多くの開業医は自分がよく出している薬を処方します。他の代替薬や新薬に疎い方もいます。薬剤師側も代替薬がある場合には用量・用法とともに提案することも必要でしょう。患者の手元に残薬があれば、それを使い切るまでに手配して届けるなど、患者が中断することなく服薬できるようにしなければ、真の医薬分業にはならないでしょう。

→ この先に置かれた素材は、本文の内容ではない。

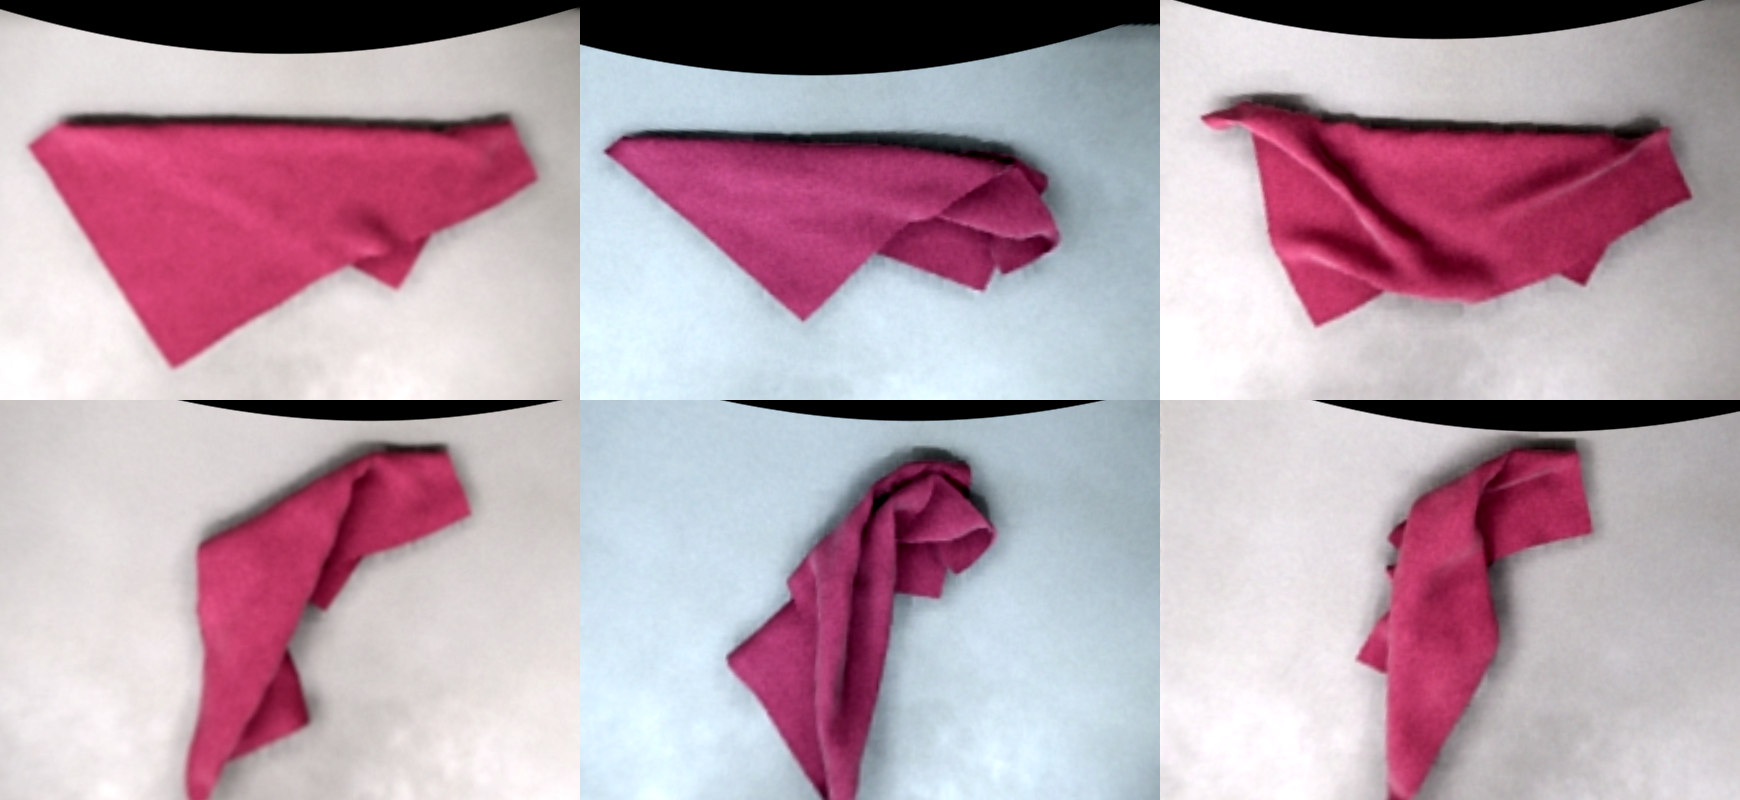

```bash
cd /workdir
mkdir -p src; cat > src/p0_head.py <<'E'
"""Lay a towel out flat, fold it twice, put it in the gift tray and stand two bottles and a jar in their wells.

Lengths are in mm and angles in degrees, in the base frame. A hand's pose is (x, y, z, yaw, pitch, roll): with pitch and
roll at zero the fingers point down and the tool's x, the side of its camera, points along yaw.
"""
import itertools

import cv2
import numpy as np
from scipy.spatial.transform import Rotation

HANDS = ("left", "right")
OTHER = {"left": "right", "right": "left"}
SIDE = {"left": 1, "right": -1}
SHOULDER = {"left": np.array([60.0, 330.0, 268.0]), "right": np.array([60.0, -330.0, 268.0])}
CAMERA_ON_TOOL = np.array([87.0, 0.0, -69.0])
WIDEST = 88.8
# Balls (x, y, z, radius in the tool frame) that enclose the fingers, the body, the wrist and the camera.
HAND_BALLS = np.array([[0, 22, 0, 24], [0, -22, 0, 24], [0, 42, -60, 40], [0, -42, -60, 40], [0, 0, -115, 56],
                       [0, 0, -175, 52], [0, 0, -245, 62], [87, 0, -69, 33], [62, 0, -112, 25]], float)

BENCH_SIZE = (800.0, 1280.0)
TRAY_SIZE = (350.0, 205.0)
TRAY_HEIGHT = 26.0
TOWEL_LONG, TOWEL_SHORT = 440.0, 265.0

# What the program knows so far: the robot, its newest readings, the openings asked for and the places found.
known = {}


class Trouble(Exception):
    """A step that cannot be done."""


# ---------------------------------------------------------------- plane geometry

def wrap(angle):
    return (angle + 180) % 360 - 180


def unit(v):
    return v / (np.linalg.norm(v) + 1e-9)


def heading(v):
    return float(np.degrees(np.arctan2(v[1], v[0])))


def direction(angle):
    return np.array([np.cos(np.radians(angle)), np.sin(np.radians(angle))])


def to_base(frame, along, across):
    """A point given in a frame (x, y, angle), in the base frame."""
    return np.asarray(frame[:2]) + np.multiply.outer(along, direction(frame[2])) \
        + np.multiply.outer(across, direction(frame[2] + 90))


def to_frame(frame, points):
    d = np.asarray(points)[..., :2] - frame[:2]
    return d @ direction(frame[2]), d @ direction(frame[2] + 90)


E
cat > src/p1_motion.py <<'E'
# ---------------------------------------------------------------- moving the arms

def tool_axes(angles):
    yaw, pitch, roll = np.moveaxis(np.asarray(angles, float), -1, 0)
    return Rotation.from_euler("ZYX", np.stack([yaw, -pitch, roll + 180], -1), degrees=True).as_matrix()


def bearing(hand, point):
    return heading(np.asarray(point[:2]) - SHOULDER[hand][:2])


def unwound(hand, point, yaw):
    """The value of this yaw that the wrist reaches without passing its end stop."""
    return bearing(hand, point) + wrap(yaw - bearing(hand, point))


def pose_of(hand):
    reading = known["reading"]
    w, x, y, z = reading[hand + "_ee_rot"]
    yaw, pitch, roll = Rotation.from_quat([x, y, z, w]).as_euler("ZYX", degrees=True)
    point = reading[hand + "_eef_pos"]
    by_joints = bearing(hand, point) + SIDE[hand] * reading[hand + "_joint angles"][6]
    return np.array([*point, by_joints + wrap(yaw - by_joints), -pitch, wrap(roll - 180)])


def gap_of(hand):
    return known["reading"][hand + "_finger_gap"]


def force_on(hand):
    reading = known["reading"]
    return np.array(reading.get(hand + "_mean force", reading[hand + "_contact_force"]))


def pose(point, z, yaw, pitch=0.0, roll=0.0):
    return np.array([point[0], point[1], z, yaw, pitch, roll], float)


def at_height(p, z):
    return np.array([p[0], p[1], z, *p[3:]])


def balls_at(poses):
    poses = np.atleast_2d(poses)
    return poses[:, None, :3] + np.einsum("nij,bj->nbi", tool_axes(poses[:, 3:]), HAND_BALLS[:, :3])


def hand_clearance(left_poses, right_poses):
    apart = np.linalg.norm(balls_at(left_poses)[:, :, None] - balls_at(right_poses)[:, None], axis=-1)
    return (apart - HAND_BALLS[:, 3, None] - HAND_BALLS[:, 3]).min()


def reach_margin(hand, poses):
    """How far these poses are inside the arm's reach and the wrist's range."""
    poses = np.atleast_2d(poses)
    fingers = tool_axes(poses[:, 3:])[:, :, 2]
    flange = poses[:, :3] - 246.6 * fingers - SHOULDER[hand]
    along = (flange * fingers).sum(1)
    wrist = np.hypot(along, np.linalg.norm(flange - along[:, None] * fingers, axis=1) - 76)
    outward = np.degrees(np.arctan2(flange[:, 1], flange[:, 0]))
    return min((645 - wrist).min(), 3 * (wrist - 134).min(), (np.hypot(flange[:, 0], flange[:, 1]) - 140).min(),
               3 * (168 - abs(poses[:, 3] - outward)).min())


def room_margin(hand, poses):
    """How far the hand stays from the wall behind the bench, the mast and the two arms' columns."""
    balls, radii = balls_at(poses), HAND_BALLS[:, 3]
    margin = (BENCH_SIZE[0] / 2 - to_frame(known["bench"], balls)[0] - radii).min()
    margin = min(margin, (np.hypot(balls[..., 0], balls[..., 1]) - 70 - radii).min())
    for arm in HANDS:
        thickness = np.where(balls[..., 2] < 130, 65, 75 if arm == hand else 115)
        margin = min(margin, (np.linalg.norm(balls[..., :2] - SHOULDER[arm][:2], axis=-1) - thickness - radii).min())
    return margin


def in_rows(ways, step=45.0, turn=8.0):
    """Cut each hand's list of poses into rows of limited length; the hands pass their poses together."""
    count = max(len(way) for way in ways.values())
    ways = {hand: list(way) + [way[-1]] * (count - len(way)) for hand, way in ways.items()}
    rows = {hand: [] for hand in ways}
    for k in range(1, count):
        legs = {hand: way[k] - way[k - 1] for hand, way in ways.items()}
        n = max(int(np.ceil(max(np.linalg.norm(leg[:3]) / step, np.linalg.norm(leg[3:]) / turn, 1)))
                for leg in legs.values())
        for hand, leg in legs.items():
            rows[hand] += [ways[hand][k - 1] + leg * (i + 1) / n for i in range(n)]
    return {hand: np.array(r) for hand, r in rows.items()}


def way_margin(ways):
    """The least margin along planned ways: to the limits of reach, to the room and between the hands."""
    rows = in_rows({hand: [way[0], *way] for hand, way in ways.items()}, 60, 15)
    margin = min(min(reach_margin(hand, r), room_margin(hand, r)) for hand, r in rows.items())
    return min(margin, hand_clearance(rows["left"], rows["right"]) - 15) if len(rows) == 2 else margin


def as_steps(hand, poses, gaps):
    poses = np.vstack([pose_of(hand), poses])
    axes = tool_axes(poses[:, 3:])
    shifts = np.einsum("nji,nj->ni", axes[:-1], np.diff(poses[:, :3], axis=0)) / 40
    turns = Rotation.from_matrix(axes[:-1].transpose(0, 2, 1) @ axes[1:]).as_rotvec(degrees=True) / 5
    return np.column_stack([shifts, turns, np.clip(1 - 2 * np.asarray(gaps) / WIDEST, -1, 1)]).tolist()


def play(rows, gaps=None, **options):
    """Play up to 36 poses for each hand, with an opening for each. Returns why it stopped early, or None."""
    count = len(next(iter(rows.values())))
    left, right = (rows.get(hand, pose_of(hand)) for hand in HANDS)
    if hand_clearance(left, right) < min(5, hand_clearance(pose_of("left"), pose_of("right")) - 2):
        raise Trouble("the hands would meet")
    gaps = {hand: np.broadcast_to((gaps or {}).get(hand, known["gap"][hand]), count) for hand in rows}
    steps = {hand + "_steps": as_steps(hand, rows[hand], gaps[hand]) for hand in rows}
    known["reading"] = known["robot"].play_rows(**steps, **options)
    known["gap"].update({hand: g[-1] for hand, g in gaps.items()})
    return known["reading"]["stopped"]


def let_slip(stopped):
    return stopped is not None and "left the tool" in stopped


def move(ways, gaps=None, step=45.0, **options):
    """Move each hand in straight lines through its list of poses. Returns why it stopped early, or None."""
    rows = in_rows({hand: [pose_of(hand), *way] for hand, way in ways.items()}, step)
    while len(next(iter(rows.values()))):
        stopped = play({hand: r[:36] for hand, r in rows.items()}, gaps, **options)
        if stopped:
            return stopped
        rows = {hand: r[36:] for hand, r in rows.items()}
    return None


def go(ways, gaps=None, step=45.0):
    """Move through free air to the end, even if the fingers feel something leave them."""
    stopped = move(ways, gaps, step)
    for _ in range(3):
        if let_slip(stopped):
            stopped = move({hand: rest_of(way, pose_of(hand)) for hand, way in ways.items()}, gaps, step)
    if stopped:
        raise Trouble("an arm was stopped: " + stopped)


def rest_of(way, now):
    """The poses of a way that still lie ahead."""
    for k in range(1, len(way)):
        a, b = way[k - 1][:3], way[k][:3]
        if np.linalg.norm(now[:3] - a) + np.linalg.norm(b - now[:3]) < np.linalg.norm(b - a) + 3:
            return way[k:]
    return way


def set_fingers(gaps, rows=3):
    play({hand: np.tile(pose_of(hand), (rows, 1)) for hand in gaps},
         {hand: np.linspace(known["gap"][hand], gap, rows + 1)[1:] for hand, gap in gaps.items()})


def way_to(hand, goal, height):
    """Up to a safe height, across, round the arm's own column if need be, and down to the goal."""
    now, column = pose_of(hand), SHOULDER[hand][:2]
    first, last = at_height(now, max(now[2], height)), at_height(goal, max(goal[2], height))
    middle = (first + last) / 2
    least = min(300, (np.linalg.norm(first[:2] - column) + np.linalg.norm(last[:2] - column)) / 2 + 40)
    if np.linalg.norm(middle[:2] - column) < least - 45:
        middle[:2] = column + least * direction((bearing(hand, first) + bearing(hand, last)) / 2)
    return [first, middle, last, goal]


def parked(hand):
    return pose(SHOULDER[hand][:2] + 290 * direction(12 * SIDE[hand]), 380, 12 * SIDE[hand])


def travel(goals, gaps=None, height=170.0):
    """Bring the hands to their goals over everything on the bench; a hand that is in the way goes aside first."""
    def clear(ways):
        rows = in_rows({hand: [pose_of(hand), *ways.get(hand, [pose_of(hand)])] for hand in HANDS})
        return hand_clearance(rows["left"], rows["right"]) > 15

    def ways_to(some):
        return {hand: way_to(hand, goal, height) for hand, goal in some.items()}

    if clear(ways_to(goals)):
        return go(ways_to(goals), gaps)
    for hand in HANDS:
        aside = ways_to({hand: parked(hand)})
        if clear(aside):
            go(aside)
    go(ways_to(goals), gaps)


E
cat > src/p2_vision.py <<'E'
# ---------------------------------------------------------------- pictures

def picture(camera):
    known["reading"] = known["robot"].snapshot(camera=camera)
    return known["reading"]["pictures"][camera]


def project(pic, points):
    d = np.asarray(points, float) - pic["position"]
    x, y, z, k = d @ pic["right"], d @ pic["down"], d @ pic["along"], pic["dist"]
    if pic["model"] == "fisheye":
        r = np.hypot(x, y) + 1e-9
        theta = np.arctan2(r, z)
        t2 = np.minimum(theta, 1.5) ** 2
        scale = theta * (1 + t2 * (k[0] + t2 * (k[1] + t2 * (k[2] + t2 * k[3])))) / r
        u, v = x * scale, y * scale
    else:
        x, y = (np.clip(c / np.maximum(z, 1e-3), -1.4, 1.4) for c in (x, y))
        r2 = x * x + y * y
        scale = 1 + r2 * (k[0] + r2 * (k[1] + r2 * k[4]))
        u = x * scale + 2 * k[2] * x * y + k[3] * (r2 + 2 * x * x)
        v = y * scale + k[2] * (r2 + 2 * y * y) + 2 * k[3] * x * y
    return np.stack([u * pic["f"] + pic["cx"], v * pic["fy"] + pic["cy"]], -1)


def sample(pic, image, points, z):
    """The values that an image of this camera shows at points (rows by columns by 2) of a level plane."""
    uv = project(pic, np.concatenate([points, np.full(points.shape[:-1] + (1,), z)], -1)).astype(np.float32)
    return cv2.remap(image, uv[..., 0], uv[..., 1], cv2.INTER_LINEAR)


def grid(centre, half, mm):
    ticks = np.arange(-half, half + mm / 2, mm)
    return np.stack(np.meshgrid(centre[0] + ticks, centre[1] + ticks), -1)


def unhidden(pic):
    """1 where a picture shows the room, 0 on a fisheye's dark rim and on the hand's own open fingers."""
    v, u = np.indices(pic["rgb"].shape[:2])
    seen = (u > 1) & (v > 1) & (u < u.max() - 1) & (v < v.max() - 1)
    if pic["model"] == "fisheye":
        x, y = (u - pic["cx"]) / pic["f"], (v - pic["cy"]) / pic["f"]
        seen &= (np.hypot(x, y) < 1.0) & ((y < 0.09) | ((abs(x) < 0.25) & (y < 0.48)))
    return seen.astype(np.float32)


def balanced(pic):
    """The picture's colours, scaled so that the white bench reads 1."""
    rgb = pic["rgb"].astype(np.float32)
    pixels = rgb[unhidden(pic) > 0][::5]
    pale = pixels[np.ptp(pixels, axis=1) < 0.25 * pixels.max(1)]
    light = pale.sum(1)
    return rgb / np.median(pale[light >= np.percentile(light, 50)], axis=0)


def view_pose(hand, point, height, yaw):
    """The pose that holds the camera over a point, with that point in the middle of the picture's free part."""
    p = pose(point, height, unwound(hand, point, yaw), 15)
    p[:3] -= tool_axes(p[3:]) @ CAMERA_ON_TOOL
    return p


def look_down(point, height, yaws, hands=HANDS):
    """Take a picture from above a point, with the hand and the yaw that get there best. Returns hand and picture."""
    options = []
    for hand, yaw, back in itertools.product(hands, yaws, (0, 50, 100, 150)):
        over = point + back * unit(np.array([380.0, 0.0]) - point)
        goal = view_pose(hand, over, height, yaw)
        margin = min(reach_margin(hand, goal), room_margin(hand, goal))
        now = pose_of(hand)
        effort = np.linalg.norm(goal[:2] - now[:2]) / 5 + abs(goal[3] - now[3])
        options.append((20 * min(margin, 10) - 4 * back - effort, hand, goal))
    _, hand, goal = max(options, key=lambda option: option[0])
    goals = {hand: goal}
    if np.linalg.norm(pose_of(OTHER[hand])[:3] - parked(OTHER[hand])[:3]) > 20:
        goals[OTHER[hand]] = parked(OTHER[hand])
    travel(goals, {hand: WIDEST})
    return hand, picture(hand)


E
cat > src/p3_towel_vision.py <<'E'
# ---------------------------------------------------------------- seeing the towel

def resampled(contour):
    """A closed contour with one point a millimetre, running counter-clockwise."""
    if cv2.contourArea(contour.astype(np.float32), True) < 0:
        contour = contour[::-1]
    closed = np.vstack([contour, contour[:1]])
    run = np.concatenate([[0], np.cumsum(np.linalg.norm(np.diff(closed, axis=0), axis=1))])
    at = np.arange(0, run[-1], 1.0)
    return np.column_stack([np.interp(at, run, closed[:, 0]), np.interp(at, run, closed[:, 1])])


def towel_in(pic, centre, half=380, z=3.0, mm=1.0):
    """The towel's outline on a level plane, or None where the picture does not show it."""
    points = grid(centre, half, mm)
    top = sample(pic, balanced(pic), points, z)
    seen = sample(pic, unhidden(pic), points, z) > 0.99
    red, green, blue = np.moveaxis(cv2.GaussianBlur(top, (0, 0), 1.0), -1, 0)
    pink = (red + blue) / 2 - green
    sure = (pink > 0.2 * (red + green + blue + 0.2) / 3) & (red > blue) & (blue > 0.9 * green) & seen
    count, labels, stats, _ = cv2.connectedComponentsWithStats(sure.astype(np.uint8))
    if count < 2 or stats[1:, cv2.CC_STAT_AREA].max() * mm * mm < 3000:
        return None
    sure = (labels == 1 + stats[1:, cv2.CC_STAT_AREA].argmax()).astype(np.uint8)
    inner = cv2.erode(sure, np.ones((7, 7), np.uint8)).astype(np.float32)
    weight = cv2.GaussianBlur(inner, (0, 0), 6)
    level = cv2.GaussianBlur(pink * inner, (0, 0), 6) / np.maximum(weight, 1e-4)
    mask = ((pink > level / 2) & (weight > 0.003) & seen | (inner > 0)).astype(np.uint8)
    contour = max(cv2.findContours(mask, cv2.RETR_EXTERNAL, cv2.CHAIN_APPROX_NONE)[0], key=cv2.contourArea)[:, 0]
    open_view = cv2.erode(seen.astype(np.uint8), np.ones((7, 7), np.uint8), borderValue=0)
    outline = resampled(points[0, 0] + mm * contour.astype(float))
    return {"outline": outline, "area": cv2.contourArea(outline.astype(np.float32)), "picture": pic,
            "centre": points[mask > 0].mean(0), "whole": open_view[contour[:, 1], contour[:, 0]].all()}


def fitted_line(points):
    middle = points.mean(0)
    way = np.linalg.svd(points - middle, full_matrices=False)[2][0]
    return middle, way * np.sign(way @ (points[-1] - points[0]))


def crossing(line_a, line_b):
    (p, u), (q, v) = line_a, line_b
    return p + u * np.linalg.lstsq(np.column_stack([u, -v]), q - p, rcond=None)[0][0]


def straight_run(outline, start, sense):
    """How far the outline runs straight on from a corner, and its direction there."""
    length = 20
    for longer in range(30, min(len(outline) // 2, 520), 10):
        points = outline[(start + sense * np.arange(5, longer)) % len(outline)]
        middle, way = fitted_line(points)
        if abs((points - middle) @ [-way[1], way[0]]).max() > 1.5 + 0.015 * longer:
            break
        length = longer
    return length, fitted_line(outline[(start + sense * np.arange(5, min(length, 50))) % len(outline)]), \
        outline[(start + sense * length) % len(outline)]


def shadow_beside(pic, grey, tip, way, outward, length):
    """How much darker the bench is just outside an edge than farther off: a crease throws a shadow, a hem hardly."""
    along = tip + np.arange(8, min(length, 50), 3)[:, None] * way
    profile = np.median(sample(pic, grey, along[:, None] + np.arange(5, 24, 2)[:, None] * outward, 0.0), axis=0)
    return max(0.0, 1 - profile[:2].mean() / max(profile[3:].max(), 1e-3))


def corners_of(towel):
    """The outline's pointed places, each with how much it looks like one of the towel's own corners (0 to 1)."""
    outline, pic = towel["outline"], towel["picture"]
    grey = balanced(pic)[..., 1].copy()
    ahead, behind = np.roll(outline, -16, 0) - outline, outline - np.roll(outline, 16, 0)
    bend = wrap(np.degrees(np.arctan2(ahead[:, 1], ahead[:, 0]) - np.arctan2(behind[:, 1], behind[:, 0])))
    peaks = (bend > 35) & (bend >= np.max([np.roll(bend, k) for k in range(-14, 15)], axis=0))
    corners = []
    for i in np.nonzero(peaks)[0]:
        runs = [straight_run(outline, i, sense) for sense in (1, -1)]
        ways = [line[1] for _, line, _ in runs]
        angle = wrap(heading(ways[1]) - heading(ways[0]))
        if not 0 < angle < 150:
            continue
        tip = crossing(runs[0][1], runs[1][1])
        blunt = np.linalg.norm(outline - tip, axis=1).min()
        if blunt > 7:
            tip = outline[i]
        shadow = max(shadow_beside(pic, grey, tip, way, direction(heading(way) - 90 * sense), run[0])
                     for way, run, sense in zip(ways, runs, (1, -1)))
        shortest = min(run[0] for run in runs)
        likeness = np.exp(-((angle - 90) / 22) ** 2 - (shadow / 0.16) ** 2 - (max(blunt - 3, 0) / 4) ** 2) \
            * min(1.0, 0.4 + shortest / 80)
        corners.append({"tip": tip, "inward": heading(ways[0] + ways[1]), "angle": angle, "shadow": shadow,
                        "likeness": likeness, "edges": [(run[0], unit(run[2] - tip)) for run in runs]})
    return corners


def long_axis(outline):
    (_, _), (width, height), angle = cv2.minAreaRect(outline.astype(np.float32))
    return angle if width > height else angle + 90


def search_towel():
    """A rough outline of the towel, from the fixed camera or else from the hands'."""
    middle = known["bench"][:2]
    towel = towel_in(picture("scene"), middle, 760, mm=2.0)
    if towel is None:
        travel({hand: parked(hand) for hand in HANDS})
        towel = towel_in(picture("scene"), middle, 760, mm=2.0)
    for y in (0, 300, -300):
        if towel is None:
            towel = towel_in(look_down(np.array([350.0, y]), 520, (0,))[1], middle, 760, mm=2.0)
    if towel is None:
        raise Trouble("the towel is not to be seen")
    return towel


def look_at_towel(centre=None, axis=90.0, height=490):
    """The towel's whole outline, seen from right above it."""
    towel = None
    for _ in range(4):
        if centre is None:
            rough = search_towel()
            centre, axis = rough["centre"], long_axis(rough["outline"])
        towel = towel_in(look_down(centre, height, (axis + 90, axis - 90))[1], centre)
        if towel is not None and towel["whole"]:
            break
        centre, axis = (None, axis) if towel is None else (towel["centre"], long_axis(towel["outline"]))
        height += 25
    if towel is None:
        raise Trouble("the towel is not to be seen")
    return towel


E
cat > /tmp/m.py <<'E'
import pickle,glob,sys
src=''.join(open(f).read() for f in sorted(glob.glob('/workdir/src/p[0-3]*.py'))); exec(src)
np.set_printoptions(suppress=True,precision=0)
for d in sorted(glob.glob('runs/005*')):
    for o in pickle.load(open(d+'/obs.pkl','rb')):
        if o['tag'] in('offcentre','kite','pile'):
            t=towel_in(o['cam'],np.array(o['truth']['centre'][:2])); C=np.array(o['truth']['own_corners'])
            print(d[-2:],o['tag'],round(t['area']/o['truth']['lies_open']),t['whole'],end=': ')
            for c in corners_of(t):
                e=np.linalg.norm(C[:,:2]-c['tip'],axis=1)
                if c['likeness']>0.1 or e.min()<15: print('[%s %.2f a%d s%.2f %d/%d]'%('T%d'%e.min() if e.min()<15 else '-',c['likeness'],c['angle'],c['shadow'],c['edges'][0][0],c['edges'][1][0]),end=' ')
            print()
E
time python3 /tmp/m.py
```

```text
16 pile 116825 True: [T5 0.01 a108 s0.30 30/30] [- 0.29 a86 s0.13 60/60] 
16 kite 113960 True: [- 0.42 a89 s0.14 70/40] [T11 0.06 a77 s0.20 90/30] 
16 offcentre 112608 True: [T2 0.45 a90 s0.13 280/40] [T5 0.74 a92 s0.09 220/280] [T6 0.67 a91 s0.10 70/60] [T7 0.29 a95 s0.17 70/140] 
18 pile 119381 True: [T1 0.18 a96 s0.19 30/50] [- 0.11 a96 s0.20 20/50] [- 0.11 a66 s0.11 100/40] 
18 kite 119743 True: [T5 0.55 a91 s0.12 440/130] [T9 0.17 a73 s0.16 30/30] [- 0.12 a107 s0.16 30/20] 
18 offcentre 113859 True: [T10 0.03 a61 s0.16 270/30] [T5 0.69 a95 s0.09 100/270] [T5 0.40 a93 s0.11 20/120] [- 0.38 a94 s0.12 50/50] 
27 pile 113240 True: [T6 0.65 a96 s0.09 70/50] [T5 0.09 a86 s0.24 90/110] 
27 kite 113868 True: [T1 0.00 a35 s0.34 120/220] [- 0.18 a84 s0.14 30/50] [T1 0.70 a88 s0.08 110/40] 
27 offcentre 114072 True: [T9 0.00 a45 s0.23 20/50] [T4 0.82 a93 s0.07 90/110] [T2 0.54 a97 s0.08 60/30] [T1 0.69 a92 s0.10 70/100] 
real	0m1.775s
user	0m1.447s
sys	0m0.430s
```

薬がなければ、薬局の責務として医薬品卸に依頼して急配してもらう、近隣の薬局から購入する、近隣で在庫している薬局を探して患者に紹介するなど、手を尽くす必要があります。このような方法で手配するよりも、手っ取り早く医師に処方薬の変更を求めるのはナンセンスで、医師側としては「まずは、何とか自助努力をして欲しい」というのが本音です。
医師も薬剤師も人です。まずは医師の処方通りに薬をそろえた上で「こういった事情でこれを続けるのは難しいので、こういう処方にしてもらえないか」と伝えてもらえれば、医師としても受け入れやすいでしょう。「在庫がないので処方を変更して欲しい」というのは”薬剤師としての責務を果たしていない”と言われても仕方ありません。
このように、薬剤師は処方箋を応需するために努力しなければなりません。その後、患者さんに、今ここの調剤薬局で受付をするのか、他の薬局に行くか、処方変更をお願いしてみるか、などを提案して判断してもらうしかありません。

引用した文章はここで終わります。